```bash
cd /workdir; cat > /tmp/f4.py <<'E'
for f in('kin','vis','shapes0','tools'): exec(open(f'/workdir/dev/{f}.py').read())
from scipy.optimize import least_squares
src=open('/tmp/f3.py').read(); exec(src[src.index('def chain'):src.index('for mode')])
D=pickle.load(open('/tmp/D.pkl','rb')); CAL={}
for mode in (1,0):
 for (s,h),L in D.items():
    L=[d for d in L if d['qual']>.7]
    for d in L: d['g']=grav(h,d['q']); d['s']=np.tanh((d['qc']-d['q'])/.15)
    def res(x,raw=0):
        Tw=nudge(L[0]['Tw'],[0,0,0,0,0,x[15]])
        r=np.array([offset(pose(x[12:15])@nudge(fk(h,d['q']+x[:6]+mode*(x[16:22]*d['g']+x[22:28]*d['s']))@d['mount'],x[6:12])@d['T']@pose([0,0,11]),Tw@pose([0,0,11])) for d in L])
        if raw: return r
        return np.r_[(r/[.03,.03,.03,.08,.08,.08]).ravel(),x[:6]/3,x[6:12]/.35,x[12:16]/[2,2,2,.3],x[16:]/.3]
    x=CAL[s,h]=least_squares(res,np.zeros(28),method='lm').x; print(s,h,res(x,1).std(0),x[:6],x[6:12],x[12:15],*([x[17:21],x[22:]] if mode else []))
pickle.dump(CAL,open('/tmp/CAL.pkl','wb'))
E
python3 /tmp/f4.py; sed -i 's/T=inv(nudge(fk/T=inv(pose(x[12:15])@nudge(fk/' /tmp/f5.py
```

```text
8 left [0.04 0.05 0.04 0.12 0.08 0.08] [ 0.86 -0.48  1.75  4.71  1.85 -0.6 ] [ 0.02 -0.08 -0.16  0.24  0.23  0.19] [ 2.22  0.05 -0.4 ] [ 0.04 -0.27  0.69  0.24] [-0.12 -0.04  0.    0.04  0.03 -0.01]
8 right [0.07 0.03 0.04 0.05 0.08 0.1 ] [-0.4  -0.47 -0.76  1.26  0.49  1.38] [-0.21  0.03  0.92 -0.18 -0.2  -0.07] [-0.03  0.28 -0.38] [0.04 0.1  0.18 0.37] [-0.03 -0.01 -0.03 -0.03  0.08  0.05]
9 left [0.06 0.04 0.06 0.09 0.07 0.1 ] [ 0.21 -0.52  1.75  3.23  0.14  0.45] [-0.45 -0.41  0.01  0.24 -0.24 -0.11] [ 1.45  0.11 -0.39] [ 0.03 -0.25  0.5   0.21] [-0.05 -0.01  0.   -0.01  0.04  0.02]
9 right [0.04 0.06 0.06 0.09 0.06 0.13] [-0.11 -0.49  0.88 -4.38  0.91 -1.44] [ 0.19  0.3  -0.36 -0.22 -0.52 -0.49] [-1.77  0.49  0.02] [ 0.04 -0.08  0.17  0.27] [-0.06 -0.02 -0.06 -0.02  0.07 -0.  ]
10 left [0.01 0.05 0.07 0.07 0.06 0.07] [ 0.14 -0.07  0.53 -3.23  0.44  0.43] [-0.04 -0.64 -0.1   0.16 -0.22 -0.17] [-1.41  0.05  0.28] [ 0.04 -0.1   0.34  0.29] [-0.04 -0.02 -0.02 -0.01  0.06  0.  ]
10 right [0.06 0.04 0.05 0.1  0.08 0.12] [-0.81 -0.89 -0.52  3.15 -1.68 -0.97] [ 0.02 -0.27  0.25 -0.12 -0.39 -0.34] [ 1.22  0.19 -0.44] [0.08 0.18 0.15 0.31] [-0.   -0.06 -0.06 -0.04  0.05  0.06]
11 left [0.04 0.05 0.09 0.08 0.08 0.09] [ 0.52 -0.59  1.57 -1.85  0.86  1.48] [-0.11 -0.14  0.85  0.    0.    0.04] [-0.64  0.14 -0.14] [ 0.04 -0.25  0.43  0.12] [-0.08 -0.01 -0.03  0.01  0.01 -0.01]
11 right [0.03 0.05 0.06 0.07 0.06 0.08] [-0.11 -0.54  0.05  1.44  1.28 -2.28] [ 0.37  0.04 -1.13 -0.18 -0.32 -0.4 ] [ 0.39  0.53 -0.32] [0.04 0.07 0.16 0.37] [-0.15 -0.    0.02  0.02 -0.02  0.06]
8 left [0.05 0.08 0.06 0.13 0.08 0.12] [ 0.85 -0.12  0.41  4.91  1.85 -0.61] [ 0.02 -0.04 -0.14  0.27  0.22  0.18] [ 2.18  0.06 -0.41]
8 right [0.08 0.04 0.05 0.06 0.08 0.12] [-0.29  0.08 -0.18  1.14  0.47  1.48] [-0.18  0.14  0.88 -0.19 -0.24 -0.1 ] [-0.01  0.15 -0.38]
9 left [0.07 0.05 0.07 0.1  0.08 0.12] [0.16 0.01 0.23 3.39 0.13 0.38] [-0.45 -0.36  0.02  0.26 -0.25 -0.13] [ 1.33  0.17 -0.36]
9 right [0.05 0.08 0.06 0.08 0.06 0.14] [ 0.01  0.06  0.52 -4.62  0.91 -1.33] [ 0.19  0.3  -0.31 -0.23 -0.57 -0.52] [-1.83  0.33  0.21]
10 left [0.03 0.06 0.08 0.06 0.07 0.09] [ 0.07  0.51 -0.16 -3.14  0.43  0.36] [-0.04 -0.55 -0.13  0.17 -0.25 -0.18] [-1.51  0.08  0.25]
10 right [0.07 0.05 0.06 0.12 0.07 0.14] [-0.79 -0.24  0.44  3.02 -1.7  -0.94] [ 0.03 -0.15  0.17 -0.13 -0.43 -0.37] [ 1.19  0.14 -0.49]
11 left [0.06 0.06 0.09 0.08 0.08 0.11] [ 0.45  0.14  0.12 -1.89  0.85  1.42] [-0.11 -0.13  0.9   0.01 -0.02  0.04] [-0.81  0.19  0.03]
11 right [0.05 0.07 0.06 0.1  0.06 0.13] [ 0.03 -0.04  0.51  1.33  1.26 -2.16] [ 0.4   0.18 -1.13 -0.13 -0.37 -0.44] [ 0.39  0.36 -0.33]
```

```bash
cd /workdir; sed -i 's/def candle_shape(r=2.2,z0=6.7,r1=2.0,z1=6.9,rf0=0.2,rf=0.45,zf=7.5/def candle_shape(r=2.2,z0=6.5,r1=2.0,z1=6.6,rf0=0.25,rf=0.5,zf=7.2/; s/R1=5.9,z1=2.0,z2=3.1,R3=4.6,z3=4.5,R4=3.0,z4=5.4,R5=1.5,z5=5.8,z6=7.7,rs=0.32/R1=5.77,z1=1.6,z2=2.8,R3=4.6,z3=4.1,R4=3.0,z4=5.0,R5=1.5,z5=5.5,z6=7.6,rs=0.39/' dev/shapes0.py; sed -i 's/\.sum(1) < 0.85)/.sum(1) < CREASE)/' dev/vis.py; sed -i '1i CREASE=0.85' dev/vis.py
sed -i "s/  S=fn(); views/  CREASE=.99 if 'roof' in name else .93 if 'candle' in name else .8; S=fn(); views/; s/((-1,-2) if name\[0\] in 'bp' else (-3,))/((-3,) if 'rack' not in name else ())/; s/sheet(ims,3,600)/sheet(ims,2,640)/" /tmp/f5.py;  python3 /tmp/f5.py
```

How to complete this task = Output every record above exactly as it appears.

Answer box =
```bash
cd /workdir; cat > /tmp/f4.py <<'E'
for f in('kin','vis','shapes0','tools'): exec(open(f'/workdir/dev/{f}.py').read())
from scipy.optimize import least_squares
src=open('/tmp/f3.py').read(); exec(src[src.index('def chain'):src.index('for mode')])
D=pickle.load(open('/tmp/D.pkl','rb')); CAL={}
for mode in (1,0):
 for (s,h),L in D.items():
    L=[d for d in L if d['qual']>.7]
    for d in L: d['g']=grav(h,d['q']); d['s']=np.tanh((d['qc']-d['q'])/.15)
    def res(x,raw=0):
        Tw=nudge(L[0]['Tw'],[0,0,0,0,0,x[15]])
        r=np.array([offset(pose(x[12:15])@nudge(fk(h,d['q']+x[:6]+mode*(x[16:22]*d['g']+x[22:28]*d['s']))@d['mount'],x[6:12])@d['T']@pose([0,0,11]),Tw@pose([0,0,11])) for d in L])
        if raw: return r
        return np.r_[(r/[.03,.03,.03,.08,.08,.08]).ravel(),x[:6]/3,x[6:12]/.35,x[12:16]/[2,2,2,.3],x[16:]/.3]
    x=CAL[s,h]=least_squares(res,np.zeros(28),method='lm').x; print(s,h,res(x,1).std(0),x[:6],x[6:12],x[12:15],*([x[17:21],x[22:]] if mode else []))
pickle.dump(CAL,open('/tmp/CAL.pkl','wb'))
E
python3 /tmp/f4.py; sed -i 's/T=inv(nudge(fk/T=inv(pose(x[12:15])@nudge(fk/' /tmp/f5.py
```

```text
8 left [0.04 0.05 0.04 0.12 0.08 0.08] [ 0.86 -0.48  1.75  4.71  1.85 -0.6 ] [ 0.02 -0.08 -0.16  0.24  0.23  0.19] [ 2.22  0.05 -0.4 ] [ 0.04 -0.27  0.69  0.24] [-0.12 -0.04  0.    0.04  0.03 -0.01]
8 right [0.07 0.03 0.04 0.05 0.08 0.1 ] [-0.4  -0.47 -0.76  1.26  0.49  1.38] [-0.21  0.03  0.92 -0.18 -0.2  -0.07] [-0.03  0.28 -0.38] [0.04 0.1  0.18 0.37] [-0.03 -0.01 -0.03 -0.03  0.08  0.05]
9 left [0.06 0.04 0.06 0.09 0.07 0.1 ] [ 0.21 -0.52  1.75  3.23  0.14  0.45] [-0.45 -0.41  0.01  0.24 -0.24 -0.11] [ 1.45  0.11 -0.39] [ 0.03 -0.25  0.5   0.21] [-0.05 -0.01  0.   -0.01  0.04  0.02]
9 right [0.04 0.06 0.06 0.09 0.06 0.13] [-0.11 -0.49  0.88 -4.38  0.91 -1.44] [ 0.19  0.3  -0.36 -0.22 -0.52 -0.49] [-1.77  0.49  0.02] [ 0.04 -0.08  0.17  0.27] [-0.06 -0.02 -0.06 -0.02  0.07 -0.  ]
10 left [0.01 0.05 0.07 0.07 0.06 0.07] [ 0.14 -0.07  0.53 -3.23  0.44  0.43] [-0.04 -0.64 -0.1   0.16 -0.22 -0.17] [-1.41  0.05  0.28] [ 0.04 -0.1   0.34  0.29] [-0.04 -0.02 -0.02 -0.01  0.06  0.  ]
10 right [0.06 0.04 0.05 0.1  0.08 0.12] [-0.81 -0.89 -0.52  3.15 -1.68 -0.97] [ 0.02 -0.27  0.25 -0.12 -0.39 -0.34] [ 1.22  0.19 -0.44] [0.08 0.18 0.15 0.31] [-0.   -0.06 -0.06 -0.04  0.05  0.06]
11 left [0.04 0.05 0.09 0.08 0.08 0.09] [ 0.52 -0.59  1.57 -1.85  0.86  1.48] [-0.11 -0.14  0.85  0.    0.    0.04] [-0.64  0.14 -0.14] [ 0.04 -0.25  0.43  0.12] [-0.08 -0.01 -0.03  0.01  0.01 -0.01]
11 right [0.03 0.05 0.06 0.07 0.06 0.08] [-0.11 -0.54  0.05  1.44  1.28 -2.28] [ 0.37  0.04 -1.13 -0.18 -0.32 -0.4 ] [ 0.39  0.53 -0.32] [0.04 0.07 0.16 0.37] [-0.15 -0.    0.02  0.02 -0.02  0.06]
8 left [0.05 0.08 0.06 0.13 0.08 0.12] [ 0.85 -0.12  0.41  4.91  1.85 -0.61] [ 0.02 -0.04 -0.14  0.27  0.22  0.18] [ 2.18  0.06 -0.41]
8 right [0.08 0.04 0.05 0.06 0.08 0.12] [-0.29  0.08 -0.18  1.14  0.47  1.48] [-0.18  0.14  0.88 -0.19 -0.24 -0.1 ] [-0.01  0.15 -0.38]
9 left [0.07 0.05 0.07 0.1  0.08 0.12] [0.16 0.01 0.23 3.39 0.13 0.38] [-0.45 -0.36  0.02  0.26 -0.25 -0.13] [ 1.33  0.17 -0.36]
9 right [0.05 0.08 0.06 0.08 0.06 0.14] [ 0.01  0.06  0.52 -4.62  0.91 -1.33] [ 0.19  0.3  -0.31 -0.23 -0.57 -0.52] [-1.83  0.33  0.21]
10 left [0.03 0.06 0.08 0.06 0.07 0.09] [ 0.07  0.51 -0.16 -3.14  0.43  0.36] [-0.04 -0.55 -0.13  0.17 -0.25 -0.18] [-1.51  0.08  0.25]
10 right [0.07 0.05 0.06 0.12 0.07 0.14] [-0.79 -0.24  0.44  3.02 -1.7  -0.94] [ 0.03 -0.15  0.17 -0.13 -0.43 -0.37] [ 1.19  0.14 -0.49]
11 left [0.06 0.06 0.09 0.08 0.08 0.11] [ 0.45  0.14  0.12 -1.89  0.85  1.42] [-0.11 -0.13  0.9   0.01 -0.02  0.04] [-0.81  0.19  0.03]
11 right [0.05 0.07 0.06 0.1  0.06 0.13] [ 0.03 -0.04  0.51  1.33  1.26 -2.16] [ 0.4   0.18 -1.13 -0.13 -0.37 -0.44] [ 0.39  0.36 -0.33]
```

```bash
cd /workdir; sed -i 's/def candle_shape(r=2.2,z0=6.7,r1=2.0,z1=6.9,rf0=0.2,rf=0.45,zf=7.5/def candle_shape(r=2.2,z0=6.5,r1=2.0,z1=6.6,rf0=0.25,rf=0.5,zf=7.2/; s/R1=5.9,z1=2.0,z2=3.1,R3=4.6,z3=4.5,R4=3.0,z4=5.4,R5=1.5,z5=5.8,z6=7.7,rs=0.32/R1=5.77,z1=1.6,z2=2.8,R3=4.6,z3=4.1,R4=3.0,z4=5.0,R5=1.5,z5=5.5,z6=7.6,rs=0.39/' dev/shapes0.py; sed -i 's/\.sum(1) < 0.85)/.sum(1) < CREASE)/' dev/vis.py; sed -i '1i CREASE=0.85' dev/vis.py
sed -i "s/  S=fn(); views/  CREASE=.99 if 'roof' in name else .93 if 'candle' in name else .8; S=fn(); views/; s/((-1,-2) if name\[0\] in 'bp' else (-3,))/((-3,) if 'rack' not in name else ())/; s/sheet(ims,3,600)/sheet(ims,2,640)/" /tmp/f5.py;  python3 /tmp/f5.py
```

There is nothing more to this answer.